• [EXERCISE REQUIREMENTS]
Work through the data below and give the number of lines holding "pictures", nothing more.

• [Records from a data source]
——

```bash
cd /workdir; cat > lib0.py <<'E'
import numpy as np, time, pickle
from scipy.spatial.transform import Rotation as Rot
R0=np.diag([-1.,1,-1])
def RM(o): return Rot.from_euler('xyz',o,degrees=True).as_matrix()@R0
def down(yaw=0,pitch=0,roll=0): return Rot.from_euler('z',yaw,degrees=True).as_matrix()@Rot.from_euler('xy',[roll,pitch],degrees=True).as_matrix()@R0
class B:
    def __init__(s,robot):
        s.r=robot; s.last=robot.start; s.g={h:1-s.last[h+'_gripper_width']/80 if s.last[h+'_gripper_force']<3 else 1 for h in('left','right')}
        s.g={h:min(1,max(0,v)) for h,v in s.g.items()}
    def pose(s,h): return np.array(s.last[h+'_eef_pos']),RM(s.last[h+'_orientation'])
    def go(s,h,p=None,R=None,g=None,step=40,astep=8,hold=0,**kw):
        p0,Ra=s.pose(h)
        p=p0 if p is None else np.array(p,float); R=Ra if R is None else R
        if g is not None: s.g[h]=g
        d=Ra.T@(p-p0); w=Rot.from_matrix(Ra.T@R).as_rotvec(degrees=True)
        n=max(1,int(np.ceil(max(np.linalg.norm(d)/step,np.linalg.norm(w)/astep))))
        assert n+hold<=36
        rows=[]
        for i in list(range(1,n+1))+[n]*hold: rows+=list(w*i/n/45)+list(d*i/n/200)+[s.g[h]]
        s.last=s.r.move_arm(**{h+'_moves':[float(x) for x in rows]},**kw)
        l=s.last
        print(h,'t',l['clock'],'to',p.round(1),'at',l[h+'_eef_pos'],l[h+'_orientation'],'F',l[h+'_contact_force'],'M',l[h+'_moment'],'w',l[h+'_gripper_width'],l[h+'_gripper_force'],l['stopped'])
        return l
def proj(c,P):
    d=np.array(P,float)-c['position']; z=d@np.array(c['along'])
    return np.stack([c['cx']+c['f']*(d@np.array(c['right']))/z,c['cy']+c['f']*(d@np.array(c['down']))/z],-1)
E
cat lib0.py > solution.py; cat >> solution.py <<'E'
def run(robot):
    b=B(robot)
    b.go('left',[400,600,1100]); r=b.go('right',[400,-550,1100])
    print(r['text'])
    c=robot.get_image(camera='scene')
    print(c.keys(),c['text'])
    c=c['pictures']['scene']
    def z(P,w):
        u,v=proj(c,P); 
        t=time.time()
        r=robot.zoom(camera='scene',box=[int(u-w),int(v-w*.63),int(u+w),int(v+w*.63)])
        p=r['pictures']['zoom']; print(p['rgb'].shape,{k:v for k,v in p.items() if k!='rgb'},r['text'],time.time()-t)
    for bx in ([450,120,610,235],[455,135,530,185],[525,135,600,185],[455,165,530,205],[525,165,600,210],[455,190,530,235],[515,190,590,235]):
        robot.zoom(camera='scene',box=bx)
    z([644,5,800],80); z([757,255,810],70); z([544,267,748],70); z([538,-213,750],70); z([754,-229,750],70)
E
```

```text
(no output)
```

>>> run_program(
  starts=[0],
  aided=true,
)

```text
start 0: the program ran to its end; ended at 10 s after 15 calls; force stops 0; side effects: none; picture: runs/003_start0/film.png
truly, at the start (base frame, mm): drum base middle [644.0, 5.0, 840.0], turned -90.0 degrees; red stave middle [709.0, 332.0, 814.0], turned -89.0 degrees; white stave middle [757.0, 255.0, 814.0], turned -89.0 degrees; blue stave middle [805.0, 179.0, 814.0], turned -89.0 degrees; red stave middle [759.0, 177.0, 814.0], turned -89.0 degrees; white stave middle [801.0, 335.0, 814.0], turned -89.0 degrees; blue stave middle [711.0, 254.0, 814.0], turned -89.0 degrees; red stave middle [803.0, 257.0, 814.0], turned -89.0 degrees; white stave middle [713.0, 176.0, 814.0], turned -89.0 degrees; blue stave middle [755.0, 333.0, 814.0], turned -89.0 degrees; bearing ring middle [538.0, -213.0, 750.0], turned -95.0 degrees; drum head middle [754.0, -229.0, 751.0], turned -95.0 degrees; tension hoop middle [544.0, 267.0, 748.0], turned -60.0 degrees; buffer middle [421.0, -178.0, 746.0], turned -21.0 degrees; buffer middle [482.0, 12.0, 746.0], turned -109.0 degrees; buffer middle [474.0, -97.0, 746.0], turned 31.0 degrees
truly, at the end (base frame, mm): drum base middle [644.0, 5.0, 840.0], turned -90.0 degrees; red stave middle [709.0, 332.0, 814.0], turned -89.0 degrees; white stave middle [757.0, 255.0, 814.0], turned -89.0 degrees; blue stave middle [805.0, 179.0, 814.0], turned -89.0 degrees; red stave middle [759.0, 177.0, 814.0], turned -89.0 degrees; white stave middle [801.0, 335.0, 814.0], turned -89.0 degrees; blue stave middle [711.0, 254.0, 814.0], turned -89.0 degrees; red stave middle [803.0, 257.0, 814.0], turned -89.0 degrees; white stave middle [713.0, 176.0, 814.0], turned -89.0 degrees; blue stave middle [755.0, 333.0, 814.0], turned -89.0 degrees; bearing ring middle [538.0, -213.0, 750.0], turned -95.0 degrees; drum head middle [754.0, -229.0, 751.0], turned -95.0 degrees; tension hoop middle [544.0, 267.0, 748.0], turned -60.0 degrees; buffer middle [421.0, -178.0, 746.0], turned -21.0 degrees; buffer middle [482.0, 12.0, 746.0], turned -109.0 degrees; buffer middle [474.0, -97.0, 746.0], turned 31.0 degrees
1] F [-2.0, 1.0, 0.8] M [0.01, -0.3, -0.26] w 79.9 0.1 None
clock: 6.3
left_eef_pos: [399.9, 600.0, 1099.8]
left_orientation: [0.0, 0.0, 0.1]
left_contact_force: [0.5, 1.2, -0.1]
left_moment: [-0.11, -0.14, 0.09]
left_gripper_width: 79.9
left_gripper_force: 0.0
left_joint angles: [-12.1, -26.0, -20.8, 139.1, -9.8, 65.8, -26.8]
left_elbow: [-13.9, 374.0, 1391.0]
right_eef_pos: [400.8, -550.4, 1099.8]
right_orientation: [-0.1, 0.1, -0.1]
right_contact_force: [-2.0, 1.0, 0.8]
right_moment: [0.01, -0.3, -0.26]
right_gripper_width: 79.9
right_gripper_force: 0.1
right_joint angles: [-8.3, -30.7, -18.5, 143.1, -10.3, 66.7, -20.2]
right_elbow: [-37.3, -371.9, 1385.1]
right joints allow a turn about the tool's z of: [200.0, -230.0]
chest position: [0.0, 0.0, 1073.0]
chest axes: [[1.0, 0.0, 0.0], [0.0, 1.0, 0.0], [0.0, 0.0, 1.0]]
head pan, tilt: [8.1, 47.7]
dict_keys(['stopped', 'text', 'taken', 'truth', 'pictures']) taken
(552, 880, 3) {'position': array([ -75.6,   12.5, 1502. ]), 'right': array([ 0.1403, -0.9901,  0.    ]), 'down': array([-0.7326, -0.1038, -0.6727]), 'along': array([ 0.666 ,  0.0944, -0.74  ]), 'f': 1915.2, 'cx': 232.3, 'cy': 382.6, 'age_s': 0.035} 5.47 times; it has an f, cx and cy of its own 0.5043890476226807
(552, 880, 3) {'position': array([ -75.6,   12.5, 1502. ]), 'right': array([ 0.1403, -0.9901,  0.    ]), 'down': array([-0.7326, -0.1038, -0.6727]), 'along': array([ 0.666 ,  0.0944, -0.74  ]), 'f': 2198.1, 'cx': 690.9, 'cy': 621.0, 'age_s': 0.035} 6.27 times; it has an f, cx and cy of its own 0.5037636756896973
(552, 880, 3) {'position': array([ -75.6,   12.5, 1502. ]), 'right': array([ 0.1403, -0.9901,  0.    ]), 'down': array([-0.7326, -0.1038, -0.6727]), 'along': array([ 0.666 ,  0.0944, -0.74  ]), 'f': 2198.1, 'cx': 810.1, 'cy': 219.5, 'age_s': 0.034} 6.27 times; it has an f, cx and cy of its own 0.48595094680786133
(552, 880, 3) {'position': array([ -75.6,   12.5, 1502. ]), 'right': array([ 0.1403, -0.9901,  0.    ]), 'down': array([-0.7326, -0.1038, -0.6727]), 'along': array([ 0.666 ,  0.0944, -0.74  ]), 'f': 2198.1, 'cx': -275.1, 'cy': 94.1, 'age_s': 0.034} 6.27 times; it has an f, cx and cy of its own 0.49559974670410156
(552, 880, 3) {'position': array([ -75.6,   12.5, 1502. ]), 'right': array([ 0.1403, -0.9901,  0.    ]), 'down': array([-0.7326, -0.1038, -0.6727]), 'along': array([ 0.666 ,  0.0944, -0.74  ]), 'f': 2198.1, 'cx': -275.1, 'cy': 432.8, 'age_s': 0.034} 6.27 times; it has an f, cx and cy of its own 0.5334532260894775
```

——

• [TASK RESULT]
3